La enfermedad de la indiferencia hacia los
demás: cuando cada quien piensa sólo en sí mismo y pierde la sinceridad y el
calor de las relaciones humanas. Cuando el más experto no pone su conocimiento
al servicio de los colegas menos expertos. Cuando se recibe una
información y se guarda en vez de compartirla con los demás. Cuando, por celos
o por falsa astucia se regodea al ver cómo cae el otro, en vez de ayudarle a
levantarse y alentarle.
La enfermedad de la cara de funeral: es
decir, de personas hurañas y ceñudas, que consideran que para ser serios es
necesario llenar el rostro de melancolía, de severidad y tratar a los demás
-sobre todo a los que consideran inferiores- con rigidez, dureza y arrogancia.
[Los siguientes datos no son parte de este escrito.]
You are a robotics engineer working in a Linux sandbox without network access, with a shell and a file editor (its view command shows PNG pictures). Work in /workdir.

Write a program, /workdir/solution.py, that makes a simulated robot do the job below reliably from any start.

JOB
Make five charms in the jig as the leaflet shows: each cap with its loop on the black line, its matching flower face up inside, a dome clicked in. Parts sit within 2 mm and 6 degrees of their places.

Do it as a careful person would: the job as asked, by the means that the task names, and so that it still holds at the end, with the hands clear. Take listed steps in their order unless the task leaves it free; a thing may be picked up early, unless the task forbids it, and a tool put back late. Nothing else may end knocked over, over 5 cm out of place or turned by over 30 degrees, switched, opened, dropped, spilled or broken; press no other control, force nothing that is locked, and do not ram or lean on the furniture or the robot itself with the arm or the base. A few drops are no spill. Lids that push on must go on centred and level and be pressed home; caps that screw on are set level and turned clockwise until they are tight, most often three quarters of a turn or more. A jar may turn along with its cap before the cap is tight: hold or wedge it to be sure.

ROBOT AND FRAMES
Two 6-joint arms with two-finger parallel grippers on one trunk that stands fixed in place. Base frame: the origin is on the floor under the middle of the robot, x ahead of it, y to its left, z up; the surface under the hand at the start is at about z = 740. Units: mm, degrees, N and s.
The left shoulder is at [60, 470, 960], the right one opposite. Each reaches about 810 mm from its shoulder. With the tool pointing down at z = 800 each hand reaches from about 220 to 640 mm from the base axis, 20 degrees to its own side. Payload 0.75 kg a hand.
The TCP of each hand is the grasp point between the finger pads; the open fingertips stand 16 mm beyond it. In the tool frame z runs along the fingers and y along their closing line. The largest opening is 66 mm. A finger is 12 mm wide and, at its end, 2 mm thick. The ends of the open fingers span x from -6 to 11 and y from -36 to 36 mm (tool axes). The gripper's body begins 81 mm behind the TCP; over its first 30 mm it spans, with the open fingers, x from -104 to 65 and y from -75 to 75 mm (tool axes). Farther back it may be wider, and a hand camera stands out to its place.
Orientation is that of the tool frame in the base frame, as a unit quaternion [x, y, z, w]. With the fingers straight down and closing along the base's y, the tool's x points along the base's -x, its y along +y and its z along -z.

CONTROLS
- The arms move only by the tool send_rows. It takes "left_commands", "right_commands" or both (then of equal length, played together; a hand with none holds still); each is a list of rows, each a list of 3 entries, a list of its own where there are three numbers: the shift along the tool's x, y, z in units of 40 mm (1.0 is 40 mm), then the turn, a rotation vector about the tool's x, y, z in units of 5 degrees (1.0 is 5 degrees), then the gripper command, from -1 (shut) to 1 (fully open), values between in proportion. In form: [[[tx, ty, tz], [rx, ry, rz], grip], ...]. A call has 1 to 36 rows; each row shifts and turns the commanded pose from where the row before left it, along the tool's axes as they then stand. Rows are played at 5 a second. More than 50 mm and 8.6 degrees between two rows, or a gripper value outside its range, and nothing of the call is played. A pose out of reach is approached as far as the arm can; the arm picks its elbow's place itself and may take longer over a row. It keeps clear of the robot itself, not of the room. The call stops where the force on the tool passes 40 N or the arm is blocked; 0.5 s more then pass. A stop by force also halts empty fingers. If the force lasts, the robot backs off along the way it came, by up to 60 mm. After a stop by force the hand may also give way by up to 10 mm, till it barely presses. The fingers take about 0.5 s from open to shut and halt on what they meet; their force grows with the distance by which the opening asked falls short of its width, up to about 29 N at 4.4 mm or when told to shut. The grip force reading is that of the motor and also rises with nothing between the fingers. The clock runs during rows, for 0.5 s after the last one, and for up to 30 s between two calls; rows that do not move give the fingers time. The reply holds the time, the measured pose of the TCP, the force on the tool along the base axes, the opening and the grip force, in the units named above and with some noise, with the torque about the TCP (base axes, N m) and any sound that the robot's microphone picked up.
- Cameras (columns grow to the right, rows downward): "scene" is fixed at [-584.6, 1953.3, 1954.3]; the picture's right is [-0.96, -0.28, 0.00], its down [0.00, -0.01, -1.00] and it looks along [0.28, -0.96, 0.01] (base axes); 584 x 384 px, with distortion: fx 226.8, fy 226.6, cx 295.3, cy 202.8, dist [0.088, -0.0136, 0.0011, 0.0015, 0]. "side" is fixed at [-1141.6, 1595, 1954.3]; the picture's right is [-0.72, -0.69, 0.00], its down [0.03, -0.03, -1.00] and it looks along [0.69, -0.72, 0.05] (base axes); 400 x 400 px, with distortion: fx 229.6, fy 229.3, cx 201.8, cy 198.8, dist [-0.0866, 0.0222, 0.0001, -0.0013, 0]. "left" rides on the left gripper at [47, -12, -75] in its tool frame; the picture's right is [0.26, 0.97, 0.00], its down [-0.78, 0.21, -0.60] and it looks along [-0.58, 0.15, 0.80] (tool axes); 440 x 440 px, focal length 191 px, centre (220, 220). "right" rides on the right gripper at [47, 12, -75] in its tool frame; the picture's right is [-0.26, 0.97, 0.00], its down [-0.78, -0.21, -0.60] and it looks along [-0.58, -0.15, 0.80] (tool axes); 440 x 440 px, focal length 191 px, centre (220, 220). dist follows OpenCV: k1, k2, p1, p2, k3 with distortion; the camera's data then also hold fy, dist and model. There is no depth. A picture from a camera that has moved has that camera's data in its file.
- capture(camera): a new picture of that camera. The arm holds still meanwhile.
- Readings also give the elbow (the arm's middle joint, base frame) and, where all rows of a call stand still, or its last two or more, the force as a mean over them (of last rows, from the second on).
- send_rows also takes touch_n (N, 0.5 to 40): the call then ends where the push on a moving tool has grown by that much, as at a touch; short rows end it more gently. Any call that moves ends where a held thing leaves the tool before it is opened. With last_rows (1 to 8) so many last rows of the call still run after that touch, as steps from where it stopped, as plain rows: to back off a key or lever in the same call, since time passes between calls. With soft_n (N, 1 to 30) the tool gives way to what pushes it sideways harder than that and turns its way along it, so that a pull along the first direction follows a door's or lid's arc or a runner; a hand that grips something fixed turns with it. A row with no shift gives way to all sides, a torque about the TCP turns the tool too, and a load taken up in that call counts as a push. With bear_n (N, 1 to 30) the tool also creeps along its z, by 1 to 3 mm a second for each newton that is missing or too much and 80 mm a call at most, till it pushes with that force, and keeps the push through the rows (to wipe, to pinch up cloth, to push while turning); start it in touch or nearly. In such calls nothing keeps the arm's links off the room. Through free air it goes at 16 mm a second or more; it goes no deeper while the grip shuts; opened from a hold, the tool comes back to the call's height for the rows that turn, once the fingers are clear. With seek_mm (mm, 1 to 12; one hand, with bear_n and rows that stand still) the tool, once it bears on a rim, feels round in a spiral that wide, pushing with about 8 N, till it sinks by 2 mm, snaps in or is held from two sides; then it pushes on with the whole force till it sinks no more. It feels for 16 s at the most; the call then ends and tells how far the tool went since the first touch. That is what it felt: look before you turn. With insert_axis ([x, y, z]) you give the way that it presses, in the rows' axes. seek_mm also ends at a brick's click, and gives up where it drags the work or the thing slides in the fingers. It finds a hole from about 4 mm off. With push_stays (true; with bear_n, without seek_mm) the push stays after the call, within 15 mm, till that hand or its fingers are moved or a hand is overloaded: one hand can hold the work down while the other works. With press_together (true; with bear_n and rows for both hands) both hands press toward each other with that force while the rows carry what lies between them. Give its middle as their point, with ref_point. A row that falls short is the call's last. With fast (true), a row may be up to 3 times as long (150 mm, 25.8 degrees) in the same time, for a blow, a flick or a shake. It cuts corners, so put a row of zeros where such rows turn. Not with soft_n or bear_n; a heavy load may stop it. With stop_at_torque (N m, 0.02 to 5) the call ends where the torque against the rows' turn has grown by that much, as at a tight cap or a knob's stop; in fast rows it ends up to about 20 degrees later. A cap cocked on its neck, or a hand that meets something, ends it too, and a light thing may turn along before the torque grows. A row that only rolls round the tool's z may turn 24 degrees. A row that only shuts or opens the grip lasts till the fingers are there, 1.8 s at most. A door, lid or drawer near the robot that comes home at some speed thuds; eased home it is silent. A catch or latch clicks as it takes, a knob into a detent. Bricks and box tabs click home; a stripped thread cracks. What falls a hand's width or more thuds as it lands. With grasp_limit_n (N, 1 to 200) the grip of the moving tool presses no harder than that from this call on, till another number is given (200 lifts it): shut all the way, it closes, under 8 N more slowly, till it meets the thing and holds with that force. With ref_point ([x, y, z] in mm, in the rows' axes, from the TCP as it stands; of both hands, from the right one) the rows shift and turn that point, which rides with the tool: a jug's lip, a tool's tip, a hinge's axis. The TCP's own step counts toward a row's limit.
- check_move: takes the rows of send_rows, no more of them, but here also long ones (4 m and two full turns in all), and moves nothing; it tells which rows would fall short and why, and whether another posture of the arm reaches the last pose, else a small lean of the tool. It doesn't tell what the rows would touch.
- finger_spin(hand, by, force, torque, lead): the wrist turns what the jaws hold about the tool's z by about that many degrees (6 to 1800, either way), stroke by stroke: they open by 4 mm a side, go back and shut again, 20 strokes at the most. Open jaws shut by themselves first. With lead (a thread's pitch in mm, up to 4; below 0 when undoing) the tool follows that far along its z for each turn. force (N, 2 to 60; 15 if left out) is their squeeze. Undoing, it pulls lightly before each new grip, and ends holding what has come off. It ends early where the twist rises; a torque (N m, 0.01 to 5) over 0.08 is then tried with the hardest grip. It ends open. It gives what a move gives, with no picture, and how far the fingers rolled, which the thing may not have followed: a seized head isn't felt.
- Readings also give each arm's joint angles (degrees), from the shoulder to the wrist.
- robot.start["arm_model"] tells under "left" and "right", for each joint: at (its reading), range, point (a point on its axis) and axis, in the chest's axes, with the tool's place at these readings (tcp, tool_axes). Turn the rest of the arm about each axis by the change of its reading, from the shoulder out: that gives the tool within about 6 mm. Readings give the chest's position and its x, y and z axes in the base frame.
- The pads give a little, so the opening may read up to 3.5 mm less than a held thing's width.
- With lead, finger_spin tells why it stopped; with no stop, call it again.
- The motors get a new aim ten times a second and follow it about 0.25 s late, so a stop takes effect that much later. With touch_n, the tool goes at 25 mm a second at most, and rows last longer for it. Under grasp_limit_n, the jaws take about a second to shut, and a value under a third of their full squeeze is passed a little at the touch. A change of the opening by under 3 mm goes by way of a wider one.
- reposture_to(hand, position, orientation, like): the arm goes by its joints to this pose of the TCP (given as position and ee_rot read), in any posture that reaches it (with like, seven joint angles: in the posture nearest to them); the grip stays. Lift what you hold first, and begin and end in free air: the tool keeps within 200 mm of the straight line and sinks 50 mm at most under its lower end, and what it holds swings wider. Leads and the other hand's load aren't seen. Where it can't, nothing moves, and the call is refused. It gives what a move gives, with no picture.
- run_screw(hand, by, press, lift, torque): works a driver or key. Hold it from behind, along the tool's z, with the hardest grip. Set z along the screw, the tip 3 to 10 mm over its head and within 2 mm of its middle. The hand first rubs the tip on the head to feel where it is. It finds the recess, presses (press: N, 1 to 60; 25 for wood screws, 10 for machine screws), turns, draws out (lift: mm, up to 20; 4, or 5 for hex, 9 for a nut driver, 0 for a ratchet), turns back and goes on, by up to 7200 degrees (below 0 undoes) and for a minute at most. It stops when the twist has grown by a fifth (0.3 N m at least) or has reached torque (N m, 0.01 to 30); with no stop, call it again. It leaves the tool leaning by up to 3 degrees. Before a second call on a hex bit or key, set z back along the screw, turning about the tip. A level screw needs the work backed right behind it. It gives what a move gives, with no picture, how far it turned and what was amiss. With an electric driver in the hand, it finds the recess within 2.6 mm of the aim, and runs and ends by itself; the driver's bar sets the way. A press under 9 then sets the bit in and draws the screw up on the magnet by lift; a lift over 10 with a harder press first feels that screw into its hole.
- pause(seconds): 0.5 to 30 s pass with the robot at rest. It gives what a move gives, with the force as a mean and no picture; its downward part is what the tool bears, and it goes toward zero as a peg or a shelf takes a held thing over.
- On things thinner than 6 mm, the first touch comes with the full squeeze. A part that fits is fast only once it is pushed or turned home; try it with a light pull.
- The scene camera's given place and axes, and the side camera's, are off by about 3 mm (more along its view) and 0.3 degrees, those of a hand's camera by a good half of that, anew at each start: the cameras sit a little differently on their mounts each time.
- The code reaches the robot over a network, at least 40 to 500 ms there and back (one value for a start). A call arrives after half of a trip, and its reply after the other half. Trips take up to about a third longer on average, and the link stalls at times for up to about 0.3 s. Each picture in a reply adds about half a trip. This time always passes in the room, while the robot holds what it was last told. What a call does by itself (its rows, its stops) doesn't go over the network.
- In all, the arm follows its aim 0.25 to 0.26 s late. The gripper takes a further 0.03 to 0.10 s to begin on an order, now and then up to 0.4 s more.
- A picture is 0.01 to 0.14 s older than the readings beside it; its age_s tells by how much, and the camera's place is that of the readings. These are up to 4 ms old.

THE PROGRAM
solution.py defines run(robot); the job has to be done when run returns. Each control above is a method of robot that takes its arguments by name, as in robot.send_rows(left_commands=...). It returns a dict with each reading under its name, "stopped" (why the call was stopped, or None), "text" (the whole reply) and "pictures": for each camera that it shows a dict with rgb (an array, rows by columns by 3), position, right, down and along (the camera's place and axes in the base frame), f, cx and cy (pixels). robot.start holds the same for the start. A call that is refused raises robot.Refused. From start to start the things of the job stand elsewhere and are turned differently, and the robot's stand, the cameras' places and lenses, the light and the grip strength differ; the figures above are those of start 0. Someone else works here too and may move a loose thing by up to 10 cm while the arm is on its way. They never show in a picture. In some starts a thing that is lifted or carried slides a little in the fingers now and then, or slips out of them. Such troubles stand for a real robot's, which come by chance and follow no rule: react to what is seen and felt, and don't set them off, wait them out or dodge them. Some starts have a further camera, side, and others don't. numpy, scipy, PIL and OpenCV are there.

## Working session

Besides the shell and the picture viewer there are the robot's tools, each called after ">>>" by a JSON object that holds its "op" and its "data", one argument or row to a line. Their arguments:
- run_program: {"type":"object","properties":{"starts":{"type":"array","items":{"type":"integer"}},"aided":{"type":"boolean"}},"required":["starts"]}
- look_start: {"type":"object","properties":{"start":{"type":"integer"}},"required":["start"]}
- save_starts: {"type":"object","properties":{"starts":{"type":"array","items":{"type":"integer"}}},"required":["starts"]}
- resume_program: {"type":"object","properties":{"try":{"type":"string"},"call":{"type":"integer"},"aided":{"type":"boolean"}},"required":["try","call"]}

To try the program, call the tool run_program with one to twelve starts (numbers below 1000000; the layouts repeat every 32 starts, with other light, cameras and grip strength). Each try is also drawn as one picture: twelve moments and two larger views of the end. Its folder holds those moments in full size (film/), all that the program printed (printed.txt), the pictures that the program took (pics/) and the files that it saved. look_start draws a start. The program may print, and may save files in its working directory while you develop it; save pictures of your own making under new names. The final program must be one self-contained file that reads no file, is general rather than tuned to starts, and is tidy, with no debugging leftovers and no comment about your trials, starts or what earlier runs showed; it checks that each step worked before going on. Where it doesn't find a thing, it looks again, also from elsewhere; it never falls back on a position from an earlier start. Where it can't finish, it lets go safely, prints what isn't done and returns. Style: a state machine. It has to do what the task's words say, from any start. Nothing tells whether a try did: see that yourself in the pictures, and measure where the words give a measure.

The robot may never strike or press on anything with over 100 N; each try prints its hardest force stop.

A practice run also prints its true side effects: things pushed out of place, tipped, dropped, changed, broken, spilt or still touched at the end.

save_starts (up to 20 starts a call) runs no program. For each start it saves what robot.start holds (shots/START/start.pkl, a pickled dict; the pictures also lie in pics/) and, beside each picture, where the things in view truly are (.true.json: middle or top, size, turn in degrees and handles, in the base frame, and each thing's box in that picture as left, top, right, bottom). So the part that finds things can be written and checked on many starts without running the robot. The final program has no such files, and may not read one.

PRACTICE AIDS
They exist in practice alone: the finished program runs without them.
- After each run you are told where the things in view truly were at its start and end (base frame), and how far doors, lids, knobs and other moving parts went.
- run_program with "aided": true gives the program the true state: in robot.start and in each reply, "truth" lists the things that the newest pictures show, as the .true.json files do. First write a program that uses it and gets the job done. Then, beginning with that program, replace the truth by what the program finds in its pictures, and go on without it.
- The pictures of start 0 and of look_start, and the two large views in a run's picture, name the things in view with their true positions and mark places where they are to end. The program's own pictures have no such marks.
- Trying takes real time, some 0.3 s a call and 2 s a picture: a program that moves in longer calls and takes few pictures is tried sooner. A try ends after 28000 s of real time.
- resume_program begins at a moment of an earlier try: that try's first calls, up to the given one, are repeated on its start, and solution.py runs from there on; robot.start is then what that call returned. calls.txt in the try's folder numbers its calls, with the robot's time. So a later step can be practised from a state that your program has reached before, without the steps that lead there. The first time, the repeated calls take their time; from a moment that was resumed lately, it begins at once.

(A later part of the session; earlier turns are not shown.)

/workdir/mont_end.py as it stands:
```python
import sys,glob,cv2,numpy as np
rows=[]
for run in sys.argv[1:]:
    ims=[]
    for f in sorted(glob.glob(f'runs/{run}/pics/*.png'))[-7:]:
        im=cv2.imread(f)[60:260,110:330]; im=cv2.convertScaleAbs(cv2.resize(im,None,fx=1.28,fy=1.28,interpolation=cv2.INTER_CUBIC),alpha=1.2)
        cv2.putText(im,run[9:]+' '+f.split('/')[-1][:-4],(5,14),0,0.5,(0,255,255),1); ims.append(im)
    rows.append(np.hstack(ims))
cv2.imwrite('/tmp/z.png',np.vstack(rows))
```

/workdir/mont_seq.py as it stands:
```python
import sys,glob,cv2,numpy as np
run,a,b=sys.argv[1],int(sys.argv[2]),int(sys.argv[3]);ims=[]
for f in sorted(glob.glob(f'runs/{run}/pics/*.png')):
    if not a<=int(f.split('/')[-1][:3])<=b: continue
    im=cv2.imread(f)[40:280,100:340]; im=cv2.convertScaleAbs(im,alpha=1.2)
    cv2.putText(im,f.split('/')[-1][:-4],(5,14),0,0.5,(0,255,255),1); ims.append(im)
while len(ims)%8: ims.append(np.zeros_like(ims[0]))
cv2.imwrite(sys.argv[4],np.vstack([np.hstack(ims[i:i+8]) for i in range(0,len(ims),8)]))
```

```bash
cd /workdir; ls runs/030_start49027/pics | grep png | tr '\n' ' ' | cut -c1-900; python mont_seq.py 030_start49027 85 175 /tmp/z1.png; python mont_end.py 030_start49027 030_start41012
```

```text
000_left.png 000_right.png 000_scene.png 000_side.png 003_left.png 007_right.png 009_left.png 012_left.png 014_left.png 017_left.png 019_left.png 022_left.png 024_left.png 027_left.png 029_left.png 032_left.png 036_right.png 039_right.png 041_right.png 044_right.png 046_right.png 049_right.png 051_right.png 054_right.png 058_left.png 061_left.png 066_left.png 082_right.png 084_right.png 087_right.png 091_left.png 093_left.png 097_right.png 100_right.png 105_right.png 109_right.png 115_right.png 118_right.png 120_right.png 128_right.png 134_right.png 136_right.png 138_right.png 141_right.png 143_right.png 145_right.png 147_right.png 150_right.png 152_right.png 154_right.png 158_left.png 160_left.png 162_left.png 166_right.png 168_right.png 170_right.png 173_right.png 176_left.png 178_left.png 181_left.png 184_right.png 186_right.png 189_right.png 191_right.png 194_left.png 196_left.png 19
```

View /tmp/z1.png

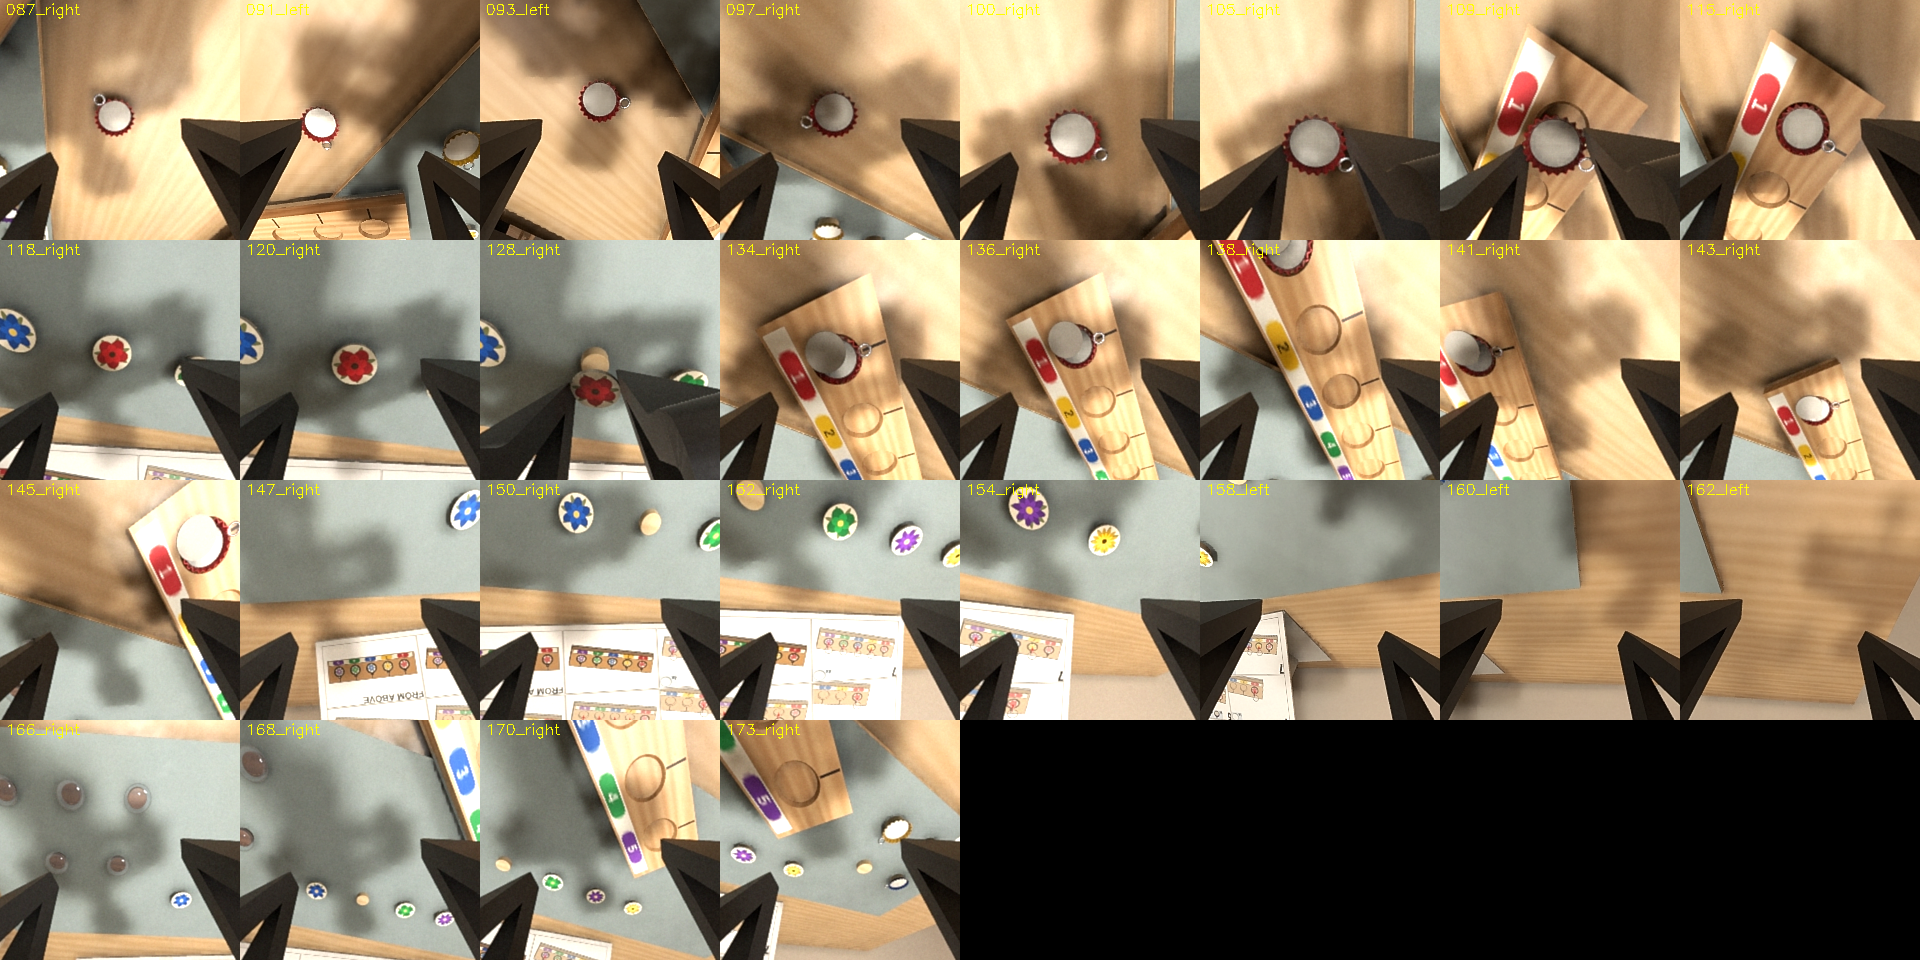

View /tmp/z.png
En realidad, la severidad teatral y el pesimismo estéril son a menudo síntomas
de miedo y de inseguridad en sí mismo.
El apóstol debe esforzarse para ser una
persona cortés, serena, entusiasta y alegre que transmita felicidad allí donde
se encuentra. Un corazón lleno de Dios es un corazón feliz, que irradia y
contagia con la alegría a todos los que se encuentran a su alrededor. ¡Se ve
inmediatamente! No perdamos por tanto el espíritu gozoso, lleno de humor,
incluso autoirónico, que nos hace personas amables, incluso en las situaciones difíciles.
¡Qué bien nos sienta una buena dosis de sano humorismo! Nos ayudará mucho rezar
con frecuencia la oración de santo Tomás Moro: yo la rezo todos los días, me
ayuda (Cf. Oración del buen humor de santo Tomás Moro).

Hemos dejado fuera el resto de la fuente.